Case ID: idaho_74/html/0159-01.html
Source: Caselaw Access Project
Author: {"author": "PORTER, Chief Justice.", "license": "Public Domain", "url": "https://static.case.law/"}
Date Created: 2024-08-24T03:29:51.129683

258 P.2d 1146
    RYAN v. DAY.
    No. 7942.
    Supreme Court of Idaho.
    June 23, 1953.
    Lyons & Greene, Sandpoint, for appellant.
    
      Bandelin, Bandelin & Ponack, Sandpoint, McNaughton & Sanderson, Coeur d’Alene, for respondent.
   PORTER, Chief Justice.

Appellant brought this action against defendant to quiet title to six head of cattle and two tons of hay. The cause was tried to the court sitting without a jury. The court found that defendant was the owner and entitled to possession of the cattle in question, and that plaintiff was the owner and entitled to possession of the two tons of hay. Judgment was entered in accordance with the findings of the court. Appellant has appealed from that part of the judgment awarding the cattle to respondent. The two tons of hay are not involved in this appeal.

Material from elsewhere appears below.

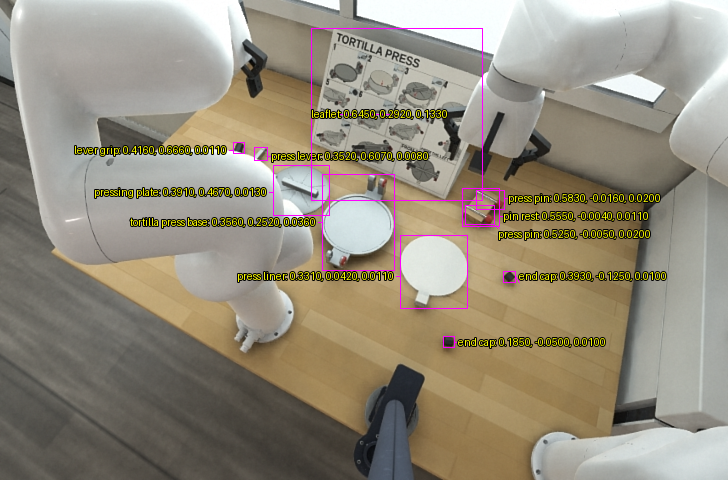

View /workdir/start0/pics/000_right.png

Appellant’s assignments of error raise the sole question of the sufficiency of the evidence to support the findings of fact and judgment to the effect that respondent is the owner of the cattle in issue.

In the year 1940, appellant, a widow, owned and was residing upon 40 acres of land located near Sagle in Bonner County, which land appellant had inherited from her father. Her brother, the deceased T. A. Craig, owned an adjoining piece of land, part of which he likewise had inherited from his father. Craig was a single man. There were no buildings on his land and he went to live with appellant in her home. On June 29, 1949, the deceased, then 48 years of age, married a young lady about 25 years of age. He brought his wife to live in the home of appellant and they continued to live there and to manage the two pieces of land until the time of his death, 'November 29, 1951. Appellant and the wife of deceased did not get along well, and after a few months appellant moved to Lewiston where she spent most of her time until the death of her .brother.

Sometime during World War II the deceased purchased a calf from one Emil Paulet for the sum of five dollars. Appellant claims that she reimbursed the deceased for the five dollars and that the calf was turned over to her by her brother.

In the early summer of 1942, one Joseph E. Lehman sold a Guernsey-Jersey cow to the Craig ranch. Both appellant and deceased came to Mr. Lehman’s home and bargained for the cow. When Lehman went to the Craig home to collect for the cow, the deceased, Ted Craig, was not present and Lehman was paid the purchase price by appellant in the sum of $85. Appellant, in her testimony, claimed to have owned this cow but admitted that at least part of the money to buy the cow was furnished by the deceased. The cow was sold later to a cattle buyer.

The dispute in this case is over the ownership of the Paulet calf and part of its offspring and part of the offspring of the Lehman cow.

After appellant left her home and went to Lewiston, deceased and his wife continued to handle the cattle on the farm including the cattle in question. Deceased milked the cows, took the cream checks, sold part of the offspring and did not account in any way to appellant for the proceeds so obtained.

Appellant made no claim to the cattle in question, nor to the proceeds from sales, or from the cream checks until after the death of her brother. In addition it appears in evidence that appellant was listed as a dependent by the deceased on his income tax reports.

The wife of the deceased testified that she knew of the ownership of the calf and cow in question, and that the same were owned by her husband and not by appellant.

On the foregoing conflicting evidence, the court found in favor of respondent as to the ownership of the cattle. We have uniformly held that where “a trial court, sitting as a court of equity, makes findings of fact based upon conflicting evidence, and there is evidence to support both theories of the case, and from which reasonable men might draw different conclusions, such findings of fact will not be disturbed on appeal.” Gore v. Richard Allen Mining Co., 61 Idaho 622, 105 P.2d 735, 736; McCarty v. Sauer, 64 Idaho 748, 136 P.2d 742; Finn v. Rees, 65 Idaho 181, 141 P.2d 976; Graham v. Leek, 65 Idaho 279, 144 P.2d 475; Checketts v. Thompson, 65 Idaho 715, 152 P.2d 585; Jones v. Adams, 67 Idaho 402, 182 P.2d 963; Webster v. Potlatch Forests, 68 Idaho 1, 187 P.2d 527; Bolen v. Baker, 69 Idaho 93, 203 P.2d 376.

The judgment of the trial court is affirmed. Costs awarded to respondent, except that no costs will be allowed for printing of respondent’s brief as same was not served and filed within the time provided by Rule 41, § 4, of the Rules of the Supreme Court.

GIVENS, TAYLOR, THOMAS and KEETON, JJ., concur.